Almost everybody is going to get heart disease at some point in their lives.
That may sound hyperbolic, but it’s actually just being literal. Even if you don’t die from heart disease, chances are you will die with heart disease.
That’s why understanding how to evaluate, risk stratify, and treat is so important for all of us.
Last week, I wrote about a CT scan technology that holds the promise of potentially making stress testing obsolete.
Today’s newsletter is going to be a little bit cynical and even maybe a little bit exaggerated (I’m not even sure I 100% believe everything here), but I think it’s worthwhile to consider as a thought experiment.
I’ve certainly ordered a lot of stress tests for my patients that I don’t actually think have led to any improvement in either the quality or length of their lives. I strongly suspect that I’m not alone here - many doctors are guilty of this useless testing
A critical appraisal of how are using these tests, and more importantly, why we are using them is important as we evaluate our practice patterns and the way that we take care of patients.
If you’re a non-physician who is reading this, perhaps this will empower you to ask your doctor the question of why before you’re set for a stress test that may or may not change how you’re actually taken care of.
Remember, stress tests don’t directly look at your arteries, they use a surrogate marker to infer information about blood flow
As I wrote last week, stress tests evaluate whether there any severe blockages in the arteries around your heart.
They don’t tell you anything about non-severe blockages, and they generally require some type of anatomical testing to fully understand the location of a blockages, how severe they actually are, and whether they even exist:
But ultimately, most stress testing is trying to determine whether someone has coronary artery disease and how severe it is.
Coronary artery disease (CAD) is the medical term for what we colloquially call heart disease. This isn’t actually disease of the heart, but rather disease of the blood vessels around the heart.
If you have to blockages in these arteries, it’s possible and even probable that you have disease in other blood vessels. Heart disease is a systemic disease of the arteries.
You may have heard the terms atherosclerosis, arteriosclerosis, or hardening of the arteries.

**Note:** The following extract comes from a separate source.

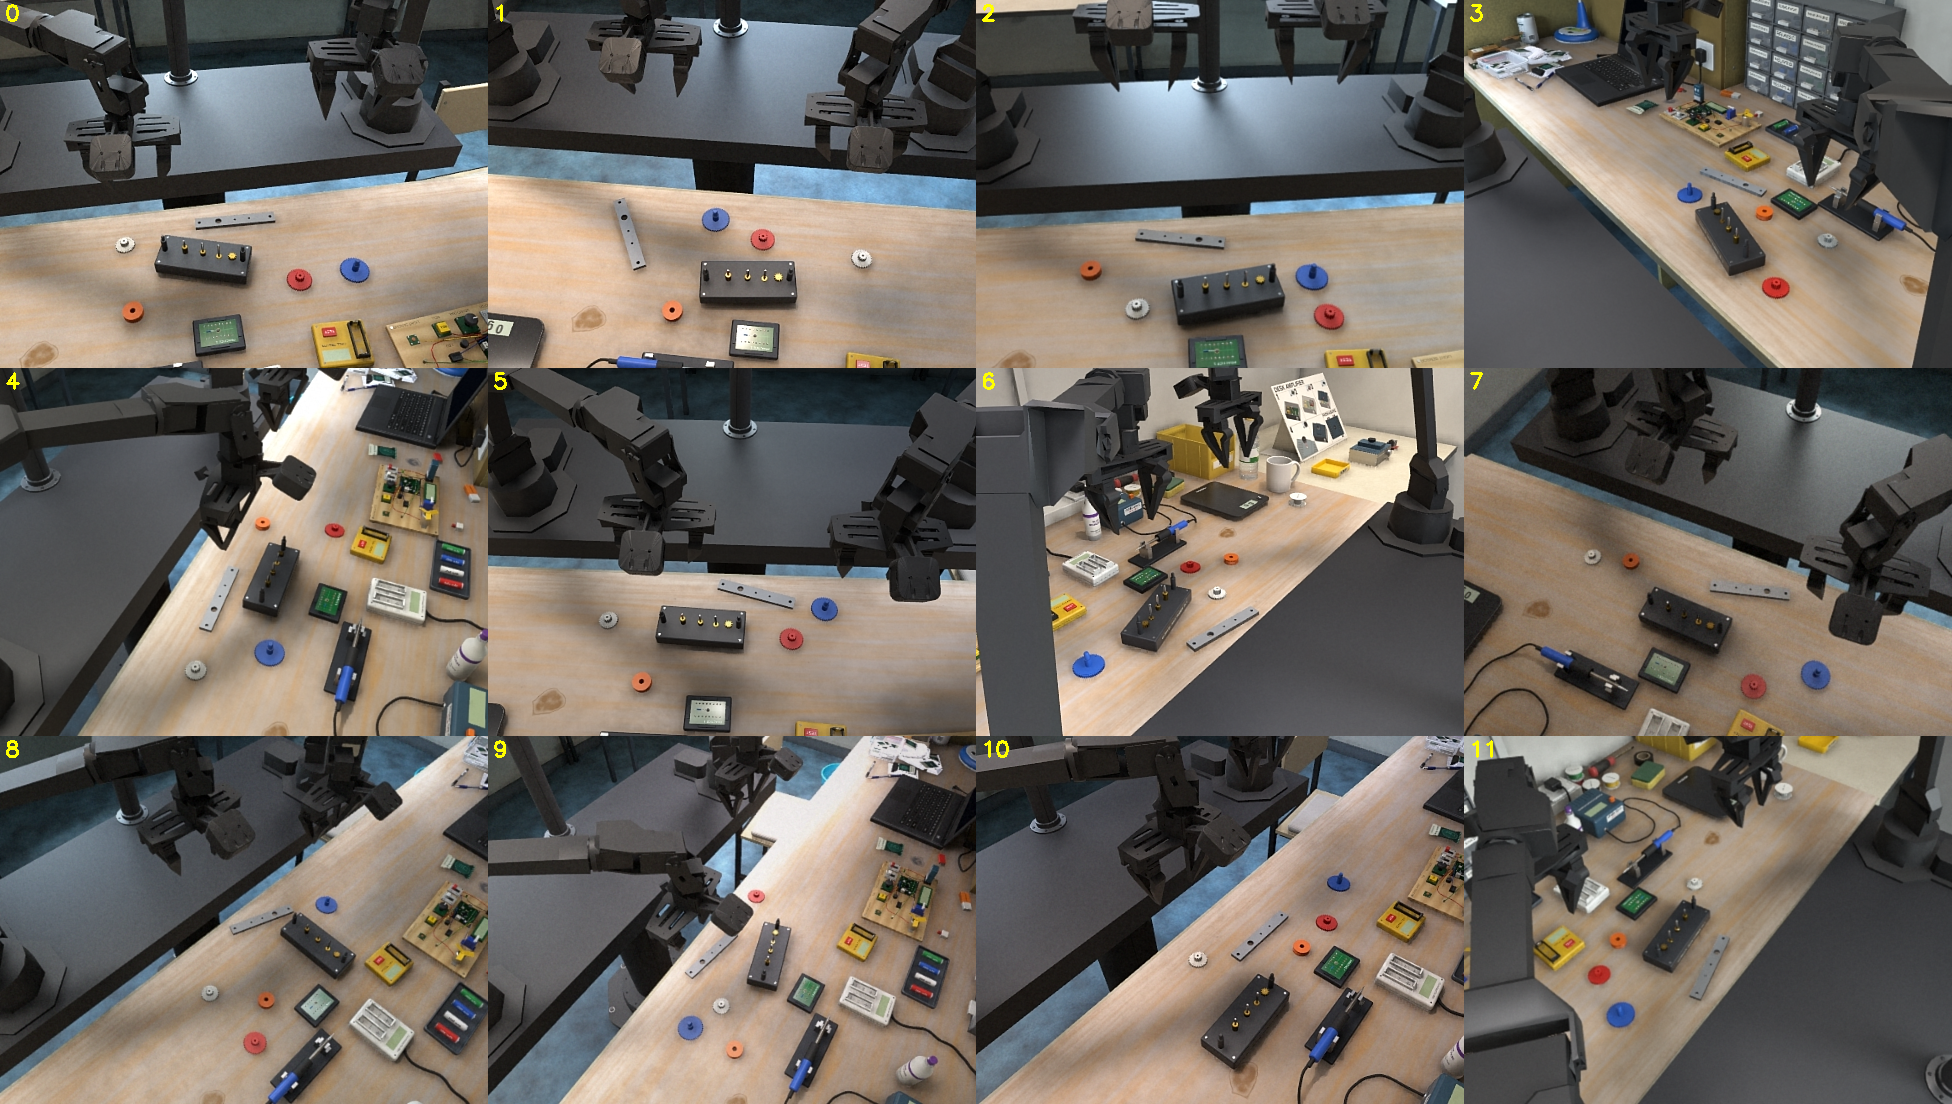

They all mean the same thing. The medical term that’s favored now is the acronym ASCVD, which stands for atherosclerotic cardiovascular disease.
We’ll use these terms interchangeably, but you should know that they all mean the same thing.
Most people who have heart disease have stable heart disease. This is an important medical distinction
Stable means different things to medical and non-medical audiences.
In this context, stable heart disease means that a patient has not had a recent heart attack and does not have a progressive chest pain syndrome.
If somebody has a recent change in the pattern of symptoms that they are experiencing, that’s not a stable syndrome, and it’s not reflective of stable coronary artery disease. Ditto if someone had a recent heart attack.
The distinction between stable and unstable heart disease is really important. It sounds so simple, but it’s major split in how we manage patients.
Clinical trials looking at stable heart disease exclude people with unstable heart disease from being enrolled, and vice versa. Understanding who the patients in the trial are helps you understand whether the results of that trial are applicable to the patient in front of you.
And so I think it’s vital to note that stable disease isn’t the same as unstable disease - when someone has a heart attack, or progressive chest pain syndrome, their biology is different than someone who hasn’t.
What we’re talking about here is stable heart disease and the way we test and treat these patients.
Noninvasive tests help figure out if people have heart disease. But the reaction to abnormal tests often goes down a road that doesn’t make people feel better or live longer
The problem here isn’t with the stress tests themselves.
The problem is with the way that we react to these tests and the way that these reactions often lead to unnecessary treatments.
Most doctors who see an abnormal stress test send a patient for a coronary angiogram, a procedure where we stick catheter in your heart and take pictures of the coronary arteries.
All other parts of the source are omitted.